A chromaticity diagram showing the color gamut of some popular color spaces ProPhoto RGB, Adobe RGB, Colormatch RGB, sRGB. ProPhoto RGB has the widest color gamut as can be seen from the purple triangle which is the area it occupies. The blue numbers represent the wavelength of color at a plotted coordinate on the graph, that is visible to the human eye.

When adjusting brightness in displays, the actual function being controlled is the luminance. The luminance of a display is measured in the unit cd/m² (Candela per Meter Squared). A good display has a luminance of 300 cd/m², often achieved by OLED and back lit LED screens. How we see brightness is based on the luminance of the object reflecting the light. Tones are the best way to see the contrast since it shows the lighter and darker parts of the image.

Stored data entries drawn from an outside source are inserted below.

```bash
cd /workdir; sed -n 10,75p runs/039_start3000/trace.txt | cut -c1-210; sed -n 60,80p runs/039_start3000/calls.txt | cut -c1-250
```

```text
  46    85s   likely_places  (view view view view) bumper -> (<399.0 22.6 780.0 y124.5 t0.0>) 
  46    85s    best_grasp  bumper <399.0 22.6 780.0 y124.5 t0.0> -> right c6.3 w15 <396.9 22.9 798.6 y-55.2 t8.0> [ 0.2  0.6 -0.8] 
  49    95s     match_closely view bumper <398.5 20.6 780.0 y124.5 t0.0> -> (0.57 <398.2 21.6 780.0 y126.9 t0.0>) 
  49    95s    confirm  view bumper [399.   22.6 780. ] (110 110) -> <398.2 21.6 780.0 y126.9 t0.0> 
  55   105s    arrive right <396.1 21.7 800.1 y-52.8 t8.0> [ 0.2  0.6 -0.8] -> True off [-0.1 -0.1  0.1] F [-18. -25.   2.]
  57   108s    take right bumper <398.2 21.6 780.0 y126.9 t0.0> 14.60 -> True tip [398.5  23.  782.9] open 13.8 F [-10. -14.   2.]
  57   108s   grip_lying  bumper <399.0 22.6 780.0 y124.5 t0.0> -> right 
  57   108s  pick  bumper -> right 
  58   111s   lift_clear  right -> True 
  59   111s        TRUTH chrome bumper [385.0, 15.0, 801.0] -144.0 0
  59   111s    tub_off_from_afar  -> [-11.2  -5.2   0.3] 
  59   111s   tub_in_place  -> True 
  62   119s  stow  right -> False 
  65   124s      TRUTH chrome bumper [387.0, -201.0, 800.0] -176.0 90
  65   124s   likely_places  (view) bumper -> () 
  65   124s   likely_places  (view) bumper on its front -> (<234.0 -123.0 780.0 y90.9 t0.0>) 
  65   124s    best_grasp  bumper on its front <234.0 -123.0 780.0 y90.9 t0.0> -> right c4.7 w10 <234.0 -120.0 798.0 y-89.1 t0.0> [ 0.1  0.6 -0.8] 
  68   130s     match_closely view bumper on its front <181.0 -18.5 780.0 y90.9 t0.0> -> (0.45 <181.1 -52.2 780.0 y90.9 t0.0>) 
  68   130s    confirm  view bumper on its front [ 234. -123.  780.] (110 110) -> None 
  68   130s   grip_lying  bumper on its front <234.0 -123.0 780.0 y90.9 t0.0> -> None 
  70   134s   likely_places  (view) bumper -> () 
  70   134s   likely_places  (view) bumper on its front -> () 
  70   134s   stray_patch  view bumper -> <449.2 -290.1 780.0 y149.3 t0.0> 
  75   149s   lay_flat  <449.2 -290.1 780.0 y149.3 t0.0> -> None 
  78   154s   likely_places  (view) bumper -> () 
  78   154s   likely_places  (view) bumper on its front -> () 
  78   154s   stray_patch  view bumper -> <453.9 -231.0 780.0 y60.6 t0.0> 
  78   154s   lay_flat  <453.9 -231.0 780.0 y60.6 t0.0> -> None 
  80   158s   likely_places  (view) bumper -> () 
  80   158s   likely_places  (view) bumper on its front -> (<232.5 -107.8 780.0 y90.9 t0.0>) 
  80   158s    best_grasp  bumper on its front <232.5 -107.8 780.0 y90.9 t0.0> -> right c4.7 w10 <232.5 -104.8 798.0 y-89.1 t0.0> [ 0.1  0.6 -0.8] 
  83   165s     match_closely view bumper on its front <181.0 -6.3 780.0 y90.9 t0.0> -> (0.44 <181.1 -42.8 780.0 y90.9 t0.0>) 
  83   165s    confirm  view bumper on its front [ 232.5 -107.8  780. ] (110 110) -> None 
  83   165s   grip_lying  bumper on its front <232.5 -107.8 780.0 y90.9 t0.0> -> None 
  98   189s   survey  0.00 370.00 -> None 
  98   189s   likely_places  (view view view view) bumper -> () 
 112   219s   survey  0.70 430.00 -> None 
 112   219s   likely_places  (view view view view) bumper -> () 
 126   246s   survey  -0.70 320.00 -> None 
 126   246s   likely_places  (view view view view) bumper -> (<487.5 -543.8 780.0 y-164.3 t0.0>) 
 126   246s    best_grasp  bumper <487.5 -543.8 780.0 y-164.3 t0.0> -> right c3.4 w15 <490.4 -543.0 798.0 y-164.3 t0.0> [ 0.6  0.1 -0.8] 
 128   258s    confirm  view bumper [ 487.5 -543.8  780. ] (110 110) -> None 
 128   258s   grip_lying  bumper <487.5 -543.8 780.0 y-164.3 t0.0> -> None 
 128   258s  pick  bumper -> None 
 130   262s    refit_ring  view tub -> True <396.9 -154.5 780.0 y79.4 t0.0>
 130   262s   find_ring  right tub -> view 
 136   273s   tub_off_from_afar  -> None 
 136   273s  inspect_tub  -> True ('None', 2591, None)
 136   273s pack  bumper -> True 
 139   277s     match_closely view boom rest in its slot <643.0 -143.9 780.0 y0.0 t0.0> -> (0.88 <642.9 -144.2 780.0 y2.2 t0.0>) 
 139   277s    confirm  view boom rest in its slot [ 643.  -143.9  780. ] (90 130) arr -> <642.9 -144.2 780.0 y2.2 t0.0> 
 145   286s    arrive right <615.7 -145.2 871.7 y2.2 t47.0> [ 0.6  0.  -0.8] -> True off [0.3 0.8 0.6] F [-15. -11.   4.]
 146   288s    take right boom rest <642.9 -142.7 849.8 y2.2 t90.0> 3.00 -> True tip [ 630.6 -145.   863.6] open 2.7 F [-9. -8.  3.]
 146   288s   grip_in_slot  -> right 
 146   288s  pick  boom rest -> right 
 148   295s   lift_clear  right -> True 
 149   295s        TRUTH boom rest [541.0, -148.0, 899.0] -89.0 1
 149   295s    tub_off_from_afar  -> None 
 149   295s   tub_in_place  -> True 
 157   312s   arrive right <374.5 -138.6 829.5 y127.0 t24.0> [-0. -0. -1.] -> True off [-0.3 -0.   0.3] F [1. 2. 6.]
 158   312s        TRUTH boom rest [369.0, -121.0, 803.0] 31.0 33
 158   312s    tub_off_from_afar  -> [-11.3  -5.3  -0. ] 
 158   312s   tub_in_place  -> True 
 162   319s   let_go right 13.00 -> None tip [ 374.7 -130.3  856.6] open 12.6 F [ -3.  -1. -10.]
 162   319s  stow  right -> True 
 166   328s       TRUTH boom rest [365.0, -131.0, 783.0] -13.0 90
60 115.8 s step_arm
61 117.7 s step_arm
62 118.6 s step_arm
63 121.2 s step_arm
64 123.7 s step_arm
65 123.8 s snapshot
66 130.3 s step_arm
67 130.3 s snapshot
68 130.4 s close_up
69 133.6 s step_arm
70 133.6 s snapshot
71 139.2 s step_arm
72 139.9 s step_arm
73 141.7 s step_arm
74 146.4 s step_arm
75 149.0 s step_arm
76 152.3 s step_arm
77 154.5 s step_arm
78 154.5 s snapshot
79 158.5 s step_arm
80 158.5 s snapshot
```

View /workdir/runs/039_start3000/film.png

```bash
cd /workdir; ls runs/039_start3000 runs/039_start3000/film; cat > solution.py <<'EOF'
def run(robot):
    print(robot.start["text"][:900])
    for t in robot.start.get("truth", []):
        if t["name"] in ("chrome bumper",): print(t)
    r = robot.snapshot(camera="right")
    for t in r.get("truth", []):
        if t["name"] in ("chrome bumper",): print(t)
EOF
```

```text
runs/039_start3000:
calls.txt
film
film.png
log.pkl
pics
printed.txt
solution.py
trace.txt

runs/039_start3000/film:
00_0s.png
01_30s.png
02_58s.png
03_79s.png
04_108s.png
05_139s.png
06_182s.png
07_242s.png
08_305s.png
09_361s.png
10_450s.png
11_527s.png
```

When you process a black and white image, you often see certain details that are striking but when in color it may look less impressive, even more flat. Tones are also a way to bring out clarity in an image by darkening the shadows and blacks to give the colors some more intensity. Looking at a histogram from an image shot on a DSLR camera, we can see the tones shift from light to dark as it shifts to the left.

A histogram shows whether an exposure of an image is too bright (overexposed) or too dark (underexposed). It is also a way to see the tonal range of lightness in an image’s luminance.

In order to get the accuracy of an images chroma and luminance, the display must either be calibrated to a supported color space, otherwise color correction during post is needed. Most displays in retail are not calibrated, so professional color grading would require a properly calibrated monitor to represent the accuracy of colors. Contrast is also best with luminance, so a monitor that has a bright display shows the best quality on an image.

The tonal range of darkness and lightness can be seen in black and white images.

We use the chroma and luminance of an image not to measure quality, but the details. Instead we look at chroma as color and luminance as lightness to measure the details in an image. The more colorful and luminous an image is, the more details you see. It is best to work with more details from RAW images and edit it non-destructively and later converting it back to a lower gamut that is supported on most displays.

For detail oriented photography and video for brands, the smallest details are just as important to portray the image. It can mean the difference between appealing to new customers or turning them away. The way an image looks in ads or editorials in fashion and beauty need color accuracy and details in skin, hair, eyes and body. For television shows and music videos, the details are about vivid and realistic viewing experiences. In creating images, the details are a key to having the best results.